Published online by Cambridge University Press: 22 February 2024
In Volume 1 of The African Charter on Human and Peoples’ Rights, the political, intellectual and cultural context in which the ideas underlying the African Charter on Human and Peoples’ Rights (ACHPR) were conceived and nurtured, and the principles and politics upon which the Organisation of African Unity (OAU) was founded and functioned, were delineated. Without an appreciation of that context and of the nature of the OAU polity, it would be hardly possible to make sense of the political account of the ACHPR process or to grasp how the ACHPR should be understood. The essential, dominating, core of that context was a deep existential resentment against Western universalism and accordingly an attendant desire for a hitherto disregarded African perspective to be projected across the spectrum of the commanding heights of that Western universalism. It was a desire that would be symbiotically asserted not only in intellectual and cultural spheres of activity but also in the praxis of African political leaders in national, regional and international forums and declarations. Most especially at the UN and its agencies in opposition to the international post-war settlement, which, it was argued, had to be recalibrated so as to incorporate, for the first time, African interests and priorities.

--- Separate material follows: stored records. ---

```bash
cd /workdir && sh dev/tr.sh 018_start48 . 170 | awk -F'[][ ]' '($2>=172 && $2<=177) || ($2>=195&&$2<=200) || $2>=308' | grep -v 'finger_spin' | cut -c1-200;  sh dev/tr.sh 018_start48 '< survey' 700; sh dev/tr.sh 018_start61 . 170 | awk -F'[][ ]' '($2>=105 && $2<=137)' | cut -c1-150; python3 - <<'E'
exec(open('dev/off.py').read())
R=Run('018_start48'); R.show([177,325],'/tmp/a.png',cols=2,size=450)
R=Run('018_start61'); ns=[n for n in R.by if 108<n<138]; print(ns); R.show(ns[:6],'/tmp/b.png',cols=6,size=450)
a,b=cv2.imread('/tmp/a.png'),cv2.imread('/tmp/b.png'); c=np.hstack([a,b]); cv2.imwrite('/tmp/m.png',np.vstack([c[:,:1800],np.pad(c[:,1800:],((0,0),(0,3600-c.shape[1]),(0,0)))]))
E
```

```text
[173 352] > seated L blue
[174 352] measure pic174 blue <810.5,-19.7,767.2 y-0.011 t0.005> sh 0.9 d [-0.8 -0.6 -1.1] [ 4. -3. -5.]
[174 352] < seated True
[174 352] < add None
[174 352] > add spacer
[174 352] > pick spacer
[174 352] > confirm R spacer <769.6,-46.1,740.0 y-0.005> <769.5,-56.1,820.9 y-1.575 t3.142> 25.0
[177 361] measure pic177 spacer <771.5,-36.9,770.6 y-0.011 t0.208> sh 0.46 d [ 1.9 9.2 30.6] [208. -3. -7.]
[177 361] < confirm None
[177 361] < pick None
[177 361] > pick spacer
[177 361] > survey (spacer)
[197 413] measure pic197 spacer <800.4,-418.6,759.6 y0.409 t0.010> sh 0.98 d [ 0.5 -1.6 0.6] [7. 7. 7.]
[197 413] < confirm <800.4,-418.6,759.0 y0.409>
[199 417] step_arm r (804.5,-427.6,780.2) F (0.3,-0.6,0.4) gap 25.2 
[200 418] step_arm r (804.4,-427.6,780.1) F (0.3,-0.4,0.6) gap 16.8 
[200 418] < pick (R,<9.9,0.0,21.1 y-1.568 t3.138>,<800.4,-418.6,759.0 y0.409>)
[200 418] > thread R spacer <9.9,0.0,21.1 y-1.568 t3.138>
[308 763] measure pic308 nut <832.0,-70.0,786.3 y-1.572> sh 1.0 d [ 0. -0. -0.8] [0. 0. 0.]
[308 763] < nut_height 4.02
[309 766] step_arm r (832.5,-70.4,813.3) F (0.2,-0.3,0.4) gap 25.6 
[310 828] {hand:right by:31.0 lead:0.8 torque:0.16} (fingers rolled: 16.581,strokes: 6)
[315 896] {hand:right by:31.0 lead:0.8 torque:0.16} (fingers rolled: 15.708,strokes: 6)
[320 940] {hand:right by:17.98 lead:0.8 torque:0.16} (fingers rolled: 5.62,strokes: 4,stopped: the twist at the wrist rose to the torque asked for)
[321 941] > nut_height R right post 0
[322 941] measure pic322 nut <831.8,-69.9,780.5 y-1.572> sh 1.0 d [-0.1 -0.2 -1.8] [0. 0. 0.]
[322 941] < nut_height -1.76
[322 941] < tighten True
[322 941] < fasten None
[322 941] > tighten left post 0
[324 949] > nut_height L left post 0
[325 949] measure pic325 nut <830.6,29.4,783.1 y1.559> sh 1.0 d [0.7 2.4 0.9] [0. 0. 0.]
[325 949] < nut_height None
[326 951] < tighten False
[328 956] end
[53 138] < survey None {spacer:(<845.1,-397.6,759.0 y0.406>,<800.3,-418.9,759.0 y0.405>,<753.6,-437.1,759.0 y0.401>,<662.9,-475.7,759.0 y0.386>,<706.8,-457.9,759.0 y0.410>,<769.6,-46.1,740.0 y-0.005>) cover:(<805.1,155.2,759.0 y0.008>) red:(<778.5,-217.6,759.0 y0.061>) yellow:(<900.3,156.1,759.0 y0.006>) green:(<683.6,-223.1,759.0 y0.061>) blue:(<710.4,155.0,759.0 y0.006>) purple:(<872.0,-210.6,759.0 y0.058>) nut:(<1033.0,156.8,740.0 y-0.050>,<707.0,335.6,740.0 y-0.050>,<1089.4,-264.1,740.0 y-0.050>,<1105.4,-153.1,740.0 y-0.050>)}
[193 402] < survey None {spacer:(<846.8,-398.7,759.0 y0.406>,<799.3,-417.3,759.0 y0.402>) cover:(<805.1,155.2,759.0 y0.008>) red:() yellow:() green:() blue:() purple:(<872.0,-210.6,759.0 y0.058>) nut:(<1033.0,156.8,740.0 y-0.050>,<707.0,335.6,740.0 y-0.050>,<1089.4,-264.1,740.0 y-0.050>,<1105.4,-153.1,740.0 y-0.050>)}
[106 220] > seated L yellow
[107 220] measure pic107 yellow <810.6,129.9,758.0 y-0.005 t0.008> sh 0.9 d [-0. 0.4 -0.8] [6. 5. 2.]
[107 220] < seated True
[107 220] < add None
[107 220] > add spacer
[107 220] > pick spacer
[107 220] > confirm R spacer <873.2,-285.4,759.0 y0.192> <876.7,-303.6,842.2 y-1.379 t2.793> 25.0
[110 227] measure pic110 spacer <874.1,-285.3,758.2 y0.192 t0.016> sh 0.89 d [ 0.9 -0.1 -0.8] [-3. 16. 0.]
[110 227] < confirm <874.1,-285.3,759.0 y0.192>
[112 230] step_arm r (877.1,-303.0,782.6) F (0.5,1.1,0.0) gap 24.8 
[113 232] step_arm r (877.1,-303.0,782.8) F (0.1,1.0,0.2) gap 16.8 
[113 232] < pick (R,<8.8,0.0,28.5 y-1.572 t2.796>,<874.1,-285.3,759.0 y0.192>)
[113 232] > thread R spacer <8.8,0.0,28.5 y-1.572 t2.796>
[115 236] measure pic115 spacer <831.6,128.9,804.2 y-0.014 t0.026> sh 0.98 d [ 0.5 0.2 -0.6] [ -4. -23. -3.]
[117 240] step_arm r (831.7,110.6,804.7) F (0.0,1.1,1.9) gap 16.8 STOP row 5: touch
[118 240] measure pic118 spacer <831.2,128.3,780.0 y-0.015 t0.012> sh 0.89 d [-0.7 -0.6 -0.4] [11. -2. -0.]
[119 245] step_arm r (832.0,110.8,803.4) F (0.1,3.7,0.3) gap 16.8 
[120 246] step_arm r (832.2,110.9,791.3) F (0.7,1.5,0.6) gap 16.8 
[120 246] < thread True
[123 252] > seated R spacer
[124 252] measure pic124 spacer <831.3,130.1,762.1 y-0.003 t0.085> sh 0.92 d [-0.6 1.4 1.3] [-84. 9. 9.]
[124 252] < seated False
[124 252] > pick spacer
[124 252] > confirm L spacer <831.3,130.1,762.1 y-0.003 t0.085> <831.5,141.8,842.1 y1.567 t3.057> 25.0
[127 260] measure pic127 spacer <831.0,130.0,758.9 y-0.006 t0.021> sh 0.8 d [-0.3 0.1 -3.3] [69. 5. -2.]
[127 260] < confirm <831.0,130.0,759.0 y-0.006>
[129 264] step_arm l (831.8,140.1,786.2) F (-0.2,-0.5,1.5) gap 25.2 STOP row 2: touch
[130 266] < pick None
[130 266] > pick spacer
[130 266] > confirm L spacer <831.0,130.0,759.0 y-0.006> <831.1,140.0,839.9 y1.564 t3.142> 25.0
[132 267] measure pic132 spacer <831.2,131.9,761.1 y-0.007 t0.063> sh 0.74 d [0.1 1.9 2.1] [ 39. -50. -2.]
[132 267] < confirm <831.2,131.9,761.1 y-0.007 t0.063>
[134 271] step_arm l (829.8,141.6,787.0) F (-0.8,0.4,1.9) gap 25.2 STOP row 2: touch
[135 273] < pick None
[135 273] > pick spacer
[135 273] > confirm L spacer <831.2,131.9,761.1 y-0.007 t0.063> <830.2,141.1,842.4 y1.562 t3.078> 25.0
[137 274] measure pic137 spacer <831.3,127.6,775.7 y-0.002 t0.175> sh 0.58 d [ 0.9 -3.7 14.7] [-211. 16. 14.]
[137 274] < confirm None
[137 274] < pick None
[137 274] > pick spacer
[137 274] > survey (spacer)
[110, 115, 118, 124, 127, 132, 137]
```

Volume 1 also looked at the African states’ engagement with human rights domestically and on the international stage. Domestically, it was clear that the human rights declarations and commitments incorporated into African independence constitutions had evoked little enthusiasm at the time or any great expectation that they would prove effective, and, unsurprisingly, post-independence, they were therefore either ignored or simply removed. Indeed, African political leaders made little secret of their contempt for human rights, which, they argued, had little relevance to the circumstances of the newly independent African states or the traditional African way of life. They therefore not only refused to contemplate any constraint on their almost unrestrained authority but also, in most cases, amended constitutions so as to augment further that authority. It was also clear that, with few exceptions, a ‘modern’ civil society that might serve to temper or blunt the political power of African leaders or demand a human rights regime was as yet still in the process of formation.